Quindi ho cominciato a fare proprio così: a visualizzare una story immaginando ogni singolo segmento come se fosse l’unità minima di un fumetto (passami la semplificazione: lo so che ci sono fumetti che hanno tavole interamente disegnate, divise in strisce, in vignette con o senza canaletti, con illustrazioni che escono dal canaletto e via dicendo) e a immaginarmi quali informazioni devono essere contenute in quel segmento per far progredire il racconto.

Ma non è tutto: puoi vivisezionare anche i segmenti, per dire, e «spaccare» il formato minimo a tuo piacimento, uscendo dalla gabbia del video verticale.
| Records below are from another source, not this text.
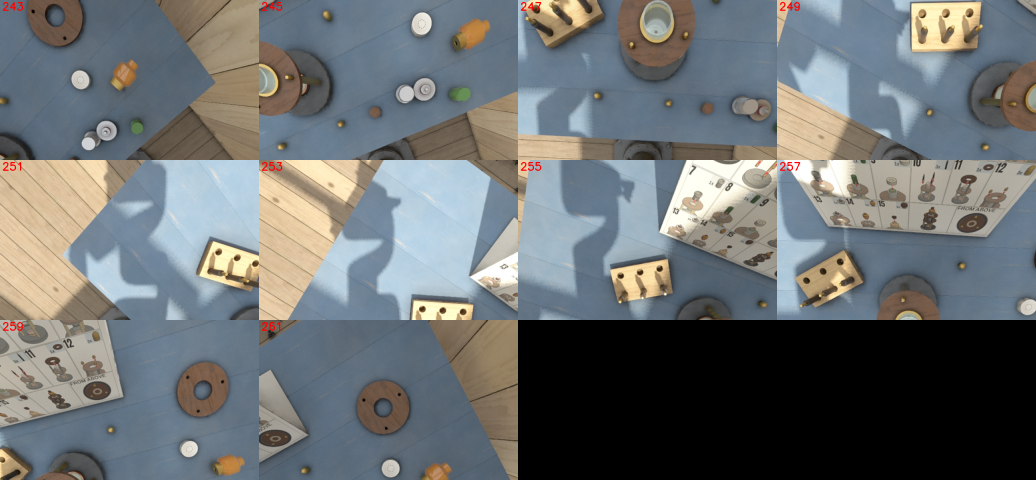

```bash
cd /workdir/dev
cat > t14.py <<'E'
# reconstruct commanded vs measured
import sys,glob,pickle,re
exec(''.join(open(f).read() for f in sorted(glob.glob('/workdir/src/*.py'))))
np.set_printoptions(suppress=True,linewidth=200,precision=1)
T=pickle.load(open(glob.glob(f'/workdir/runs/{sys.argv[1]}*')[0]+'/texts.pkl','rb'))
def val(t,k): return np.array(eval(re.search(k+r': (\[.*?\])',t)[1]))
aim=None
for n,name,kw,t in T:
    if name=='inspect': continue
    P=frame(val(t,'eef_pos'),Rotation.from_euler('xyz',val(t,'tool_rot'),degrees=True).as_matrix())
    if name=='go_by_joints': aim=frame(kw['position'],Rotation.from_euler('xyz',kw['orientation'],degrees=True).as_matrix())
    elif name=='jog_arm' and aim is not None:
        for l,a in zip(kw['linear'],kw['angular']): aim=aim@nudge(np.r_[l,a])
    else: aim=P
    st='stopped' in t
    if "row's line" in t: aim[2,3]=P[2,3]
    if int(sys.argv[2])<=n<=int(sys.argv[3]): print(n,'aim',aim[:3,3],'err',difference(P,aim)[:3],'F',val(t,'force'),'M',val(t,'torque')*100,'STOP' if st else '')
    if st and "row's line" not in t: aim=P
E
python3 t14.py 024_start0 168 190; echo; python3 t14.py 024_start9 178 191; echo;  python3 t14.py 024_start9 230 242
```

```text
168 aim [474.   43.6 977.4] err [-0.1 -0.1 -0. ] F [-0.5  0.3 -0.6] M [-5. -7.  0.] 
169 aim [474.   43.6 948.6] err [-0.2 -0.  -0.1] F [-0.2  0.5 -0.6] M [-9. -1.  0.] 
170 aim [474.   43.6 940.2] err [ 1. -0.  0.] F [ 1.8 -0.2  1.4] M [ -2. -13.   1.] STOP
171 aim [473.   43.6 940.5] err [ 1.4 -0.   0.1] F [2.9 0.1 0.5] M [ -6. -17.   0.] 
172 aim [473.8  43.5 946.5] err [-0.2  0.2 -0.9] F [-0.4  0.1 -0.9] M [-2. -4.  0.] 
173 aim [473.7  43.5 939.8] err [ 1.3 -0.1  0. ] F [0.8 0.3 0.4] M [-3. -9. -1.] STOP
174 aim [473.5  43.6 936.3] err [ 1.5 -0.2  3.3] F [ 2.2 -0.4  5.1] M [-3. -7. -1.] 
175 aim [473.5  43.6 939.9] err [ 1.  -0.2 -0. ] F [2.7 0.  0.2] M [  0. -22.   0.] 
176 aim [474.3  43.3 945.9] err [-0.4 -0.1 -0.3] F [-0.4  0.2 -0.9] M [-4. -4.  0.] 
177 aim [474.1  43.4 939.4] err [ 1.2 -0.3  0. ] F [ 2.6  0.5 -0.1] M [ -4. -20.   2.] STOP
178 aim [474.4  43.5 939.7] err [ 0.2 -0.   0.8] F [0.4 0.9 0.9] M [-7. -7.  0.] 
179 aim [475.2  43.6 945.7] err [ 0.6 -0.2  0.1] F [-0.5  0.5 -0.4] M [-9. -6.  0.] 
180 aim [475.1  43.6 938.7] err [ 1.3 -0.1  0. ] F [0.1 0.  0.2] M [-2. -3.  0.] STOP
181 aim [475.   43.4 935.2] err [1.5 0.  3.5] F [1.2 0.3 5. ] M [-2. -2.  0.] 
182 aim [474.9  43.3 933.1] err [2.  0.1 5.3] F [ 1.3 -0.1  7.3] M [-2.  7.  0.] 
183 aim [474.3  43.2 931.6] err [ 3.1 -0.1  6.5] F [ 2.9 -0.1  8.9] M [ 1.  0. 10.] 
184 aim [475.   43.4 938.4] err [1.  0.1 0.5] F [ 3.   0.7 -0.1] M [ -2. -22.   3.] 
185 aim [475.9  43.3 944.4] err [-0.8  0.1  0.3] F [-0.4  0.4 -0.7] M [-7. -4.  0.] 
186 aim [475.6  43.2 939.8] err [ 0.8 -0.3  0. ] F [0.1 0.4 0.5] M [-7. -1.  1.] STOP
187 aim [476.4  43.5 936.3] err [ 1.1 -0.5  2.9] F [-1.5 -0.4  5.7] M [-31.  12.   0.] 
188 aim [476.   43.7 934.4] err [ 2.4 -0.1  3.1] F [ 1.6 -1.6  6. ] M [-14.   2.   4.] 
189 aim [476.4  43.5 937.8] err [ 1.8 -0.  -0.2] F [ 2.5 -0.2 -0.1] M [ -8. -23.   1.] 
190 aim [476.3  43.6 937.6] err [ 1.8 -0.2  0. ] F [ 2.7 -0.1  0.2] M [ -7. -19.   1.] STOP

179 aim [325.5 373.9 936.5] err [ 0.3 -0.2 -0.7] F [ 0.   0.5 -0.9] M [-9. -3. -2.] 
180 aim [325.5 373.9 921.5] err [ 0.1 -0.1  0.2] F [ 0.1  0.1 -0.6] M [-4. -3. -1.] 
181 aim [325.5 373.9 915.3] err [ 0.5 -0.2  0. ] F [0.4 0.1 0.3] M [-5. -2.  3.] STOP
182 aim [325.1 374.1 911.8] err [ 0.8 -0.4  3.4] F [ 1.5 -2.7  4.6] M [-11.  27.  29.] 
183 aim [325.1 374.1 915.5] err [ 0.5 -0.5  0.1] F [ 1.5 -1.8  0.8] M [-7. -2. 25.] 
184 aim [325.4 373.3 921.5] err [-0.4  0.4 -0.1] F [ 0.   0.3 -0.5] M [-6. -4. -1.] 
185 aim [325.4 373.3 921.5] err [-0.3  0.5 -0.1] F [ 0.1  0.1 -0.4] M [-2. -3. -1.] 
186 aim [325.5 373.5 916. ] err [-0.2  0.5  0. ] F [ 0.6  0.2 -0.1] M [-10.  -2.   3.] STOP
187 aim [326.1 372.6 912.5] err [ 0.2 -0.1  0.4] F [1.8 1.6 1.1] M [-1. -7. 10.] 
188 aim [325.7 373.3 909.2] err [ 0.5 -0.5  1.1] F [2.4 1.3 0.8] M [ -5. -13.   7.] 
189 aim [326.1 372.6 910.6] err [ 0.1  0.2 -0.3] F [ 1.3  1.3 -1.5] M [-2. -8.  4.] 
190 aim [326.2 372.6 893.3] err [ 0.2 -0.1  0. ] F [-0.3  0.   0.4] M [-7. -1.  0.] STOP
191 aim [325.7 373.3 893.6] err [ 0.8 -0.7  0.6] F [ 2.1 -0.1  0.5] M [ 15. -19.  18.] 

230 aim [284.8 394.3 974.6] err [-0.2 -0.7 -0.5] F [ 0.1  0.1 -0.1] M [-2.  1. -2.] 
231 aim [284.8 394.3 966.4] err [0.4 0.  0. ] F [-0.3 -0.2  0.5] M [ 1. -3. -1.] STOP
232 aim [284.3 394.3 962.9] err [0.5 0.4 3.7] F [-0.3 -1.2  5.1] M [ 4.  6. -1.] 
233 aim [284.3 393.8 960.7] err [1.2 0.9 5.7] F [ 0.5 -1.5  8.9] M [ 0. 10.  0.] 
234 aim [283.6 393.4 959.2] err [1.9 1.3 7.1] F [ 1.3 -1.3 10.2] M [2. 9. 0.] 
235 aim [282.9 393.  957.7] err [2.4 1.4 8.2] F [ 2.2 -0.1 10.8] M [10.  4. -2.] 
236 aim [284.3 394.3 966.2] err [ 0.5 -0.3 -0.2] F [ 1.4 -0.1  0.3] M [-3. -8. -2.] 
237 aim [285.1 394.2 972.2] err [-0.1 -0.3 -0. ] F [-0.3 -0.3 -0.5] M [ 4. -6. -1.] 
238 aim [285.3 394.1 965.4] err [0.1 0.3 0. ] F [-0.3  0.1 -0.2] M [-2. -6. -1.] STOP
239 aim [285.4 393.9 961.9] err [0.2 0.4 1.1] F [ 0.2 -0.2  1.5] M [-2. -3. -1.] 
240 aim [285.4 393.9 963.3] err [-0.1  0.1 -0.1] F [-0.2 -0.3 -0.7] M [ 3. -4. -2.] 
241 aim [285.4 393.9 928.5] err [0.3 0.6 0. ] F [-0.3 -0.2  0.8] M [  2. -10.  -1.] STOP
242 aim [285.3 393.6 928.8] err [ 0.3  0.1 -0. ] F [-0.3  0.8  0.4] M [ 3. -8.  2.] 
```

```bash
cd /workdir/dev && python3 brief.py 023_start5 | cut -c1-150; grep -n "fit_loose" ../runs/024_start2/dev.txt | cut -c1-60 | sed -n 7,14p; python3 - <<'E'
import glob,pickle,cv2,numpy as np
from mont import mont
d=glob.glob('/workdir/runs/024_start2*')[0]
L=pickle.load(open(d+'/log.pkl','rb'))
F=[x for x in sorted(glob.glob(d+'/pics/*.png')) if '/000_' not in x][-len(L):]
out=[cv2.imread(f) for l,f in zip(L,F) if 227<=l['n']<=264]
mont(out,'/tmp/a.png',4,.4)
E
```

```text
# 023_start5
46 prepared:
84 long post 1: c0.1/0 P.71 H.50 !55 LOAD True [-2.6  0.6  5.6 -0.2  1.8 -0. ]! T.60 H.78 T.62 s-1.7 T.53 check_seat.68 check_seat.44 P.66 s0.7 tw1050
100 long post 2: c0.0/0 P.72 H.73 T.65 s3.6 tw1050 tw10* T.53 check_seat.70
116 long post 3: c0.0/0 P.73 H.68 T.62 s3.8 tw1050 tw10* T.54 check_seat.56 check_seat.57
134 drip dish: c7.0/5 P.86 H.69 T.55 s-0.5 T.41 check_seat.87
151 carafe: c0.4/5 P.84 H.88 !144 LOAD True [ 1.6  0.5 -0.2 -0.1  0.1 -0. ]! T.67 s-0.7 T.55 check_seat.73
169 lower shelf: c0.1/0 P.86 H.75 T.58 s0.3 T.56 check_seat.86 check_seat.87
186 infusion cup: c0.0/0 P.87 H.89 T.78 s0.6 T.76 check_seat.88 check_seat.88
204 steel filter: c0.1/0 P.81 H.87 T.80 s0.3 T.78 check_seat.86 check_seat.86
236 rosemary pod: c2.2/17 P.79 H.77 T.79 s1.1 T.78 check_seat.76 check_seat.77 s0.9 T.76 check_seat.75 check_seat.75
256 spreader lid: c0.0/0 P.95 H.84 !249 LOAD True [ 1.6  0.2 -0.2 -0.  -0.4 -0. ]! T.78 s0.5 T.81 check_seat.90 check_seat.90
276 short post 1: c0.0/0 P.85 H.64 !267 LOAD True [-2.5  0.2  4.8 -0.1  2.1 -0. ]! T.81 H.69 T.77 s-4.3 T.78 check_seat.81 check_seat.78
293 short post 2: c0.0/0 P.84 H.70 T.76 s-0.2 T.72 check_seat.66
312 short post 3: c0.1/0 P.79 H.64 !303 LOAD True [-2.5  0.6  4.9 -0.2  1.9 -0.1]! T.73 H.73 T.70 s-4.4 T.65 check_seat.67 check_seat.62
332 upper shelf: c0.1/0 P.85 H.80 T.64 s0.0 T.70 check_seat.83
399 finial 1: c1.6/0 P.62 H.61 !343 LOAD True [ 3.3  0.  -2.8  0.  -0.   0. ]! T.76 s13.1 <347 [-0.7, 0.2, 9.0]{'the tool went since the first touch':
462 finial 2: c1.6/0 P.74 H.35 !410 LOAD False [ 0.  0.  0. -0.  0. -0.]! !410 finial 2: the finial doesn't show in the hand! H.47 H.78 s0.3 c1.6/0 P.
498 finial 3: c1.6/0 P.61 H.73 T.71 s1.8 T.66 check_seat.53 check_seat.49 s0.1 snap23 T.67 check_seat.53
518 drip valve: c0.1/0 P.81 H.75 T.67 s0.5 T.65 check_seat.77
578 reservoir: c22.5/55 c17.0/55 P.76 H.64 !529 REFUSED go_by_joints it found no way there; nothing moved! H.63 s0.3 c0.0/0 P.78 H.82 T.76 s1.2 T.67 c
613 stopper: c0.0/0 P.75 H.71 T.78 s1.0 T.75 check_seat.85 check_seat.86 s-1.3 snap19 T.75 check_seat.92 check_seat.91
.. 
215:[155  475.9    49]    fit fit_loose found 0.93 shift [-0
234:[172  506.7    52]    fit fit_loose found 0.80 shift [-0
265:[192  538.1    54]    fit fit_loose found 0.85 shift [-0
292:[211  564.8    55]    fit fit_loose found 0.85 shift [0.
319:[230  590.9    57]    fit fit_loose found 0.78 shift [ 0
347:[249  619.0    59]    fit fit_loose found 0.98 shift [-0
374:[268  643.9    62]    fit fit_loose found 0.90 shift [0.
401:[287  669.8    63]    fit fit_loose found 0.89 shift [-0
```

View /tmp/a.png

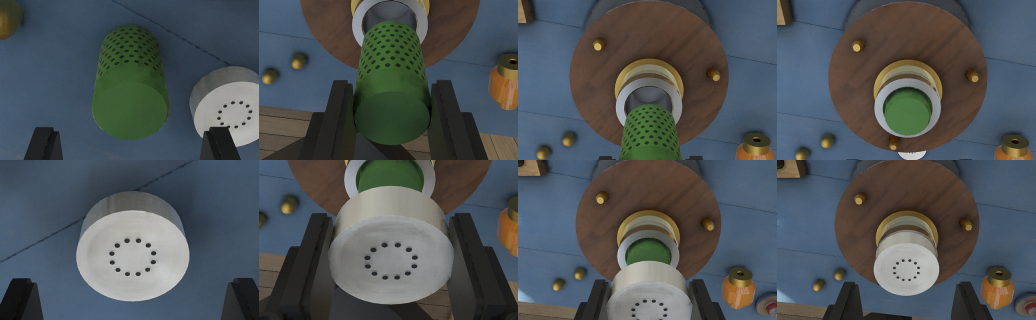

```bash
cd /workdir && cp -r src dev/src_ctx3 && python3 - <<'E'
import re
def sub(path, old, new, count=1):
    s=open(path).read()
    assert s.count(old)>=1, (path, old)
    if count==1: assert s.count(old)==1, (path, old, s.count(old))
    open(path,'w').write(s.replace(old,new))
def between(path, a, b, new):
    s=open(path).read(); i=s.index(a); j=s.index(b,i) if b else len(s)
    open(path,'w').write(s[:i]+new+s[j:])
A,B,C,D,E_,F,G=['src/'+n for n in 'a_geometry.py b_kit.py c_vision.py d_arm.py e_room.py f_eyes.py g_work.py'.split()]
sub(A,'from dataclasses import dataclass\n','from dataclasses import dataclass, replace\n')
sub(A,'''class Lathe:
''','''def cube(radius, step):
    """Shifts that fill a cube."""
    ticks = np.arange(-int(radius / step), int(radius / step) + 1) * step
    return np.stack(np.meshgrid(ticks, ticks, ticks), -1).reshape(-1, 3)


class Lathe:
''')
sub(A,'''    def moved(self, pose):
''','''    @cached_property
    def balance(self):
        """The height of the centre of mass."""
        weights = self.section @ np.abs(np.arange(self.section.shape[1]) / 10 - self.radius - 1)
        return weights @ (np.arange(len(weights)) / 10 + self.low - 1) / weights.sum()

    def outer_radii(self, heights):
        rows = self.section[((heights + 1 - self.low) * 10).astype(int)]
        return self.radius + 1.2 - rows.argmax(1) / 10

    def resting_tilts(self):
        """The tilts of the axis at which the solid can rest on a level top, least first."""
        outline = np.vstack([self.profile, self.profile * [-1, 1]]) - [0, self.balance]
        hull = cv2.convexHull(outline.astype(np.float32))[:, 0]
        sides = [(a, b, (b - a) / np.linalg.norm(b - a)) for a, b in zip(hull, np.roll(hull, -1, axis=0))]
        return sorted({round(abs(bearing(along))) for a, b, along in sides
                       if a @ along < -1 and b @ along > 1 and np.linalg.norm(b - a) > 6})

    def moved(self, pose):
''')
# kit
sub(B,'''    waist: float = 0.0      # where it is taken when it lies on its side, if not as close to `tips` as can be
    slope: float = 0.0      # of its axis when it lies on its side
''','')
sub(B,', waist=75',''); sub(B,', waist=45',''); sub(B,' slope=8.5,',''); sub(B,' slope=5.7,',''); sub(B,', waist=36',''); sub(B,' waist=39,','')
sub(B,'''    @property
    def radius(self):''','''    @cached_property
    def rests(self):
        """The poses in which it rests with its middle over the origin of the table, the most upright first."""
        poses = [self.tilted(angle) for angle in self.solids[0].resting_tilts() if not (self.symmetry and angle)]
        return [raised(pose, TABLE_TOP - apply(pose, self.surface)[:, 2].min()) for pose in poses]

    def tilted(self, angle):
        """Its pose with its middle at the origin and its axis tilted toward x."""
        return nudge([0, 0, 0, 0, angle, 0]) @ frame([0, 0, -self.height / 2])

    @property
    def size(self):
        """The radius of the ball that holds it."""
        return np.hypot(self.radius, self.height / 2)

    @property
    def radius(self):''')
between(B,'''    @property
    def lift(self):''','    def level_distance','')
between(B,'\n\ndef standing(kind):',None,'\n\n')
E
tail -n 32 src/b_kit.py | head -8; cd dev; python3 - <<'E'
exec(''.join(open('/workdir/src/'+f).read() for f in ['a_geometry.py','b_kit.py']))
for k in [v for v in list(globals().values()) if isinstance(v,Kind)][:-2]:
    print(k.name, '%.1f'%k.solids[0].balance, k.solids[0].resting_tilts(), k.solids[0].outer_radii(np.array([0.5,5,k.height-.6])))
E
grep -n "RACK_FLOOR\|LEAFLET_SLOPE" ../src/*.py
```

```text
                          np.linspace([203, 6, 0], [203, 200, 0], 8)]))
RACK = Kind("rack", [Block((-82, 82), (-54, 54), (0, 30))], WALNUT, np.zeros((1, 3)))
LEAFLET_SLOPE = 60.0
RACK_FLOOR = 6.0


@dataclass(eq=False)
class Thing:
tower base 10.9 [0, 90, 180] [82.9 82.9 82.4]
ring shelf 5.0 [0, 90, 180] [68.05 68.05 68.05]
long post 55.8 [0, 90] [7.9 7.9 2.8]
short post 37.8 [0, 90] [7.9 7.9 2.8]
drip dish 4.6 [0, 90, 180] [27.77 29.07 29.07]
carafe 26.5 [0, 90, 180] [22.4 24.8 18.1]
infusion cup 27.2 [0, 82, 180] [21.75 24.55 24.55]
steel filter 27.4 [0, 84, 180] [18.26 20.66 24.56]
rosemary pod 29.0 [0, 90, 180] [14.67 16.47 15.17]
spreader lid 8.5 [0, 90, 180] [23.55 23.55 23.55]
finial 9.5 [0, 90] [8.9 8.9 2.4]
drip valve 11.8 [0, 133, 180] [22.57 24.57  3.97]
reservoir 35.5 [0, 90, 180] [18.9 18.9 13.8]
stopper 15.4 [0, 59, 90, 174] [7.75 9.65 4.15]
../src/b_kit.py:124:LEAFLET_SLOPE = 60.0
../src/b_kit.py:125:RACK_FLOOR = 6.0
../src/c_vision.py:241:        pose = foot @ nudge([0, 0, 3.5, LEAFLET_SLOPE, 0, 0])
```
Il punto è proprio che questo formato è appena nato (nonostante Snapchat abbia già i suoi annetti) e c’è spazio per sperimentare e creare.

La cosa interessante non è solo la libertà creativa che hai nell’uso del formato delle story, ma anche il fatto che puoi farle con mezzi di fortuna (nessuno ti vieta di realizzare una story nella maniera più intuitiva e immediata, quella che a me sembrava respingente: camera dello smartphone in soggettiva o puntata su di te e via) ma puoi farle anche con mezzi broadcast. Quel che metti dentro alla story dipende da quello che puoi permetterti in termini di attrezzatura, di materiali, di tempo.

Girovagando fra le applicazioni che ti consentono di maneggiare le story ho capito che mi sarebbe servita una app che si chiama CutStory. Siccome ogni segmento della story su Instagram non può essere più lungo di 15 secondi, è utile per fare dei tagli al volo (si paga se non vuoi il logo di CutStory sui video che ottieni tagliando).

Poi ho usato Adobe Spark Post. Purtroppo non gestisce i video, ma per le immagini è davvero ottima. Ha una serie di template preconfigurati, ti aiuta a tagliare le immagini con le dimensioni giuste non solo nel 9:16 delle story ma per una quantità di altri formati non standard (copertine di Facebook, immagini per Twitter e via dicendo). Puoi rendere animate le immagini con animazioni semplici (dissolvenze, zoom, movimenti interni alla foto) e fare lo stesso con la grafica e le scritte. Inoltre l’applicazione individua le dominanti di colore all’interno dell’immagine e ti propone le palette di colori per scritte e sfondi.

Hype Type funziona per video che pensi di girare con il tuo smartphone. Ti permette di registrare e stoppare quante volte vuoi fino a creare un video da 15 secondi (attenzione: non manterrà la divisione in segmenti). Sul video puoi poi agire inserendo scritte animate.

Infine, grazie a una conversazione sul gruppo di Wolf (tutto nasce da un cliente particolarmente esigente che vuole il controllo su una story), mi sono imbattuto in Planoly, suggerito da Anna Corraini È un pianificatore di post su Instagram che consente anche di schedulare e pubblicare automaticamente (unica applicazione a farlo, stando a quanto mi risulta, rispetto a questo social). Consente anche, nella versione a pagamento, di realizzare story. Planoly è utile anche per realizzare story (o post) che vuoi mostrare in anteprima.

Tuttavia, mi sono presto reso conto che se vuoi mantenere la gestione in segmenti della story devi per forza caricarne un pezzo dopo l’altro. Quindi bisogna essere molto ordinati con il materiale che si gira o si fotografa o si «grafica».

Infine, le story hanno una caratteristica: consentono anche elementi interattivi nativi. Per esempio, hashtagmenzioni. Ebbene: per il momento non c’è alcuna app che io abbia trovato (nemmeno Planoly) che li gestisca, così come per i segmenti. Questo significa che se hai la necessità di inserire questi elementi dovrai ricaricare il materiale e usare le funzioni native, per esempio, di Instagram.

Il primo di maggio (due giorni fa), Facebook – cui si deve non solo la clonazione dell’idea di Snapchat ma anche la sua diffusione mainstream (attenzione: ci sono cose che Facebook testa e che non funzionano. Quindi non è che l’idea diventa mainstream solo perché giace su Facebook che ha tanti iscritti. L’idea diventa mainstream prima di tutto perché funziona!) – ha rilasciato una nuova versione del sito business di Instagram dedicato alle storie. È una risorsa interessante se vuoi imparare sul serio a usare questo formato.

Il concetto che passa è proprio: ehi, guarda, non c’è limite a quel che ci puoi mettere dentro.